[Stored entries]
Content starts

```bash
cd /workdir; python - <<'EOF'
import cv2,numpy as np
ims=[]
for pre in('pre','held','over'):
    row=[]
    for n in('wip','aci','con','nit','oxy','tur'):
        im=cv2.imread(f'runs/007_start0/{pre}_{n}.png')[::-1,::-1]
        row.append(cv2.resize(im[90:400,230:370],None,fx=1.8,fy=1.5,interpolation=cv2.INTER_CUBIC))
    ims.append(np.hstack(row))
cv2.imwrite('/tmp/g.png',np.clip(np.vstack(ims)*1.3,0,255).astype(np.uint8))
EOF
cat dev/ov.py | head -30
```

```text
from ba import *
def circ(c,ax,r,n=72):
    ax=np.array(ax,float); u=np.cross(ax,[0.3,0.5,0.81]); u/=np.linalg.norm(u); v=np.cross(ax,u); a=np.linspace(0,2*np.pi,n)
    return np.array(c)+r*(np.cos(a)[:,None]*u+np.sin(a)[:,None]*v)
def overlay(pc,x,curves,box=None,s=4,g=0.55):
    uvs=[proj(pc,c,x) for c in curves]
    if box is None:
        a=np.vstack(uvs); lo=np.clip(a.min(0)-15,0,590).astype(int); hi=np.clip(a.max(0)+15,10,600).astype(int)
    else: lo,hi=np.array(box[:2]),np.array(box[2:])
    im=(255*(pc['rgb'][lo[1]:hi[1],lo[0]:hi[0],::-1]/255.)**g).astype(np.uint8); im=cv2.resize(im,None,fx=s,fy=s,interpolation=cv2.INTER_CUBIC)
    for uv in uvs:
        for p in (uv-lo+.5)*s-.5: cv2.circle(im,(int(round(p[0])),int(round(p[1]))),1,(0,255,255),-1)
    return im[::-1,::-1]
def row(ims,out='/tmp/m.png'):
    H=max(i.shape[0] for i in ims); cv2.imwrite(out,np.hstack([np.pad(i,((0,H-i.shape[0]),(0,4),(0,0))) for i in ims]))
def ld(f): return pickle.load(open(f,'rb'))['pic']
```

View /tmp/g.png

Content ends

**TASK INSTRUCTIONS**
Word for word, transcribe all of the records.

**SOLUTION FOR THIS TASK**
```bash
cd /workdir; python - <<'EOF'
import cv2,numpy as np
ims=[]
for pre in('pre','held','over'):
    row=[]
    for n in('wip','aci','con','nit','oxy','tur'):
        im=cv2.imread(f'runs/007_start0/{pre}_{n}.png')[::-1,::-1]
        row.append(cv2.resize(im[90:400,230:370],None,fx=1.8,fy=1.5,interpolation=cv2.INTER_CUBIC))
    ims.append(np.hstack(row))
cv2.imwrite('/tmp/g.png',np.clip(np.vstack(ims)*1.3,0,255).astype(np.uint8))
EOF
cat dev/ov.py | head -30
```

```text
from ba import *
def circ(c,ax,r,n=72):
    ax=np.array(ax,float); u=np.cross(ax,[0.3,0.5,0.81]); u/=np.linalg.norm(u); v=np.cross(ax,u); a=np.linspace(0,2*np.pi,n)
    return np.array(c)+r*(np.cos(a)[:,None]*u+np.sin(a)[:,None]*v)
def overlay(pc,x,curves,box=None,s=4,g=0.55):
    uvs=[proj(pc,c,x) for c in curves]
    if box is None:
        a=np.vstack(uvs); lo=np.clip(a.min(0)-15,0,590).astype(int); hi=np.clip(a.max(0)+15,10,600).astype(int)
    else: lo,hi=np.array(box[:2]),np.array(box[2:])
    im=(255*(pc['rgb'][lo[1]:hi[1],lo[0]:hi[0],::-1]/255.)**g).astype(np.uint8); im=cv2.resize(im,None,fx=s,fy=s,interpolation=cv2.INTER_CUBIC)
    for uv in uvs:
        for p in (uv-lo+.5)*s-.5: cv2.circle(im,(int(round(p[0])),int(round(p[1]))),1,(0,255,255),-1)
    return im[::-1,::-1]
def row(ims,out='/tmp/m.png'):
    H=max(i.shape[0] for i in ims); cv2.imwrite(out,np.hstack([np.pad(i,((0,H-i.shape[0]),(0,4),(0,0))) for i in ims]))
def ld(f): return pickle.load(open(f,'rb'))['pic']
```

View /tmp/g.png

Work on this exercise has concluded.